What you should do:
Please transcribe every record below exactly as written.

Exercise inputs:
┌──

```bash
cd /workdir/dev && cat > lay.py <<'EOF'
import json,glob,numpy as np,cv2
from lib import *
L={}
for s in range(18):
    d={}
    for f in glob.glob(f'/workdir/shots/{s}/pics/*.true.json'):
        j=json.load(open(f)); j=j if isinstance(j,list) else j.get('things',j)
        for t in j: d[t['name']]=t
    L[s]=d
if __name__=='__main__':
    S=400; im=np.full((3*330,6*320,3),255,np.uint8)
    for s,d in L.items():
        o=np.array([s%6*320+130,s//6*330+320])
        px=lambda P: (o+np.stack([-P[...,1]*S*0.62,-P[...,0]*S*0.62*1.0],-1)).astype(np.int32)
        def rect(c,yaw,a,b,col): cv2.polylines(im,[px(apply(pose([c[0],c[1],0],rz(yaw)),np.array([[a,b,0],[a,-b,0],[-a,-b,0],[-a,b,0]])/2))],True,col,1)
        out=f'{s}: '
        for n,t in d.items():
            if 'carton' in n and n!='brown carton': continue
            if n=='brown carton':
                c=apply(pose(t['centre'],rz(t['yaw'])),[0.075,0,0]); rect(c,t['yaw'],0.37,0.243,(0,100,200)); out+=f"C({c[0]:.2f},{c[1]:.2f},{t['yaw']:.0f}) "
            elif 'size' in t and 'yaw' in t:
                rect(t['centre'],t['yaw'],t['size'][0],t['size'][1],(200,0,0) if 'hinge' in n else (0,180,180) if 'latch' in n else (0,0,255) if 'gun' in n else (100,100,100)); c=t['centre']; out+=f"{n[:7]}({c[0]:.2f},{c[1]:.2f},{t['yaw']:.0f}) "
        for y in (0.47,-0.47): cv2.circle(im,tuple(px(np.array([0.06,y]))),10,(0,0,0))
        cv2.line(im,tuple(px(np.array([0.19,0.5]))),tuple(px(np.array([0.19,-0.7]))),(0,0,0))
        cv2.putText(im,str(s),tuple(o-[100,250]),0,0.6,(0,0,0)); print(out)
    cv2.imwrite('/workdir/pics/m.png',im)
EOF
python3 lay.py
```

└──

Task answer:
```bash
cd /workdir/dev && cat > lay.py <<'EOF'
import json,glob,numpy as np,cv2
from lib import *
L={}
for s in range(18):
    d={}
    for f in glob.glob(f'/workdir/shots/{s}/pics/*.true.json'):
        j=json.load(open(f)); j=j if isinstance(j,list) else j.get('things',j)
        for t in j: d[t['name']]=t
    L[s]=d
if __name__=='__main__':
    S=400; im=np.full((3*330,6*320,3),255,np.uint8)
    for s,d in L.items():
        o=np.array([s%6*320+130,s//6*330+320])
        px=lambda P: (o+np.stack([-P[...,1]*S*0.62,-P[...,0]*S*0.62*1.0],-1)).astype(np.int32)
        def rect(c,yaw,a,b,col): cv2.polylines(im,[px(apply(pose([c[0],c[1],0],rz(yaw)),np.array([[a,b,0],[a,-b,0],[-a,-b,0],[-a,b,0]])/2))],True,col,1)
        out=f'{s}: '
        for n,t in d.items():
            if 'carton' in n and n!='brown carton': continue
            if n=='brown carton':
                c=apply(pose(t['centre'],rz(t['yaw'])),[0.075,0,0]); rect(c,t['yaw'],0.37,0.243,(0,100,200)); out+=f"C({c[0]:.2f},{c[1]:.2f},{t['yaw']:.0f}) "
            elif 'size' in t and 'yaw' in t:
                rect(t['centre'],t['yaw'],t['size'][0],t['size'][1],(200,0,0) if 'hinge' in n else (0,180,180) if 'latch' in n else (0,0,255) if 'gun' in n else (100,100,100)); c=t['centre']; out+=f"{n[:7]}({c[0]:.2f},{c[1]:.2f},{t['yaw']:.0f}) "
        for y in (0.47,-0.47): cv2.circle(im,tuple(px(np.array([0.06,y]))),10,(0,0,0))
        cv2.line(im,tuple(px(np.array([0.19,0.5]))),tuple(px(np.array([0.19,-0.7]))),(0,0,0))
        cv2.putText(im,str(s),tuple(o-[100,250]),0,0.6,(0,0,0)); print(out)
    cv2.imwrite('/workdir/pics/m.png',im)
EOF
python3 lay.py
```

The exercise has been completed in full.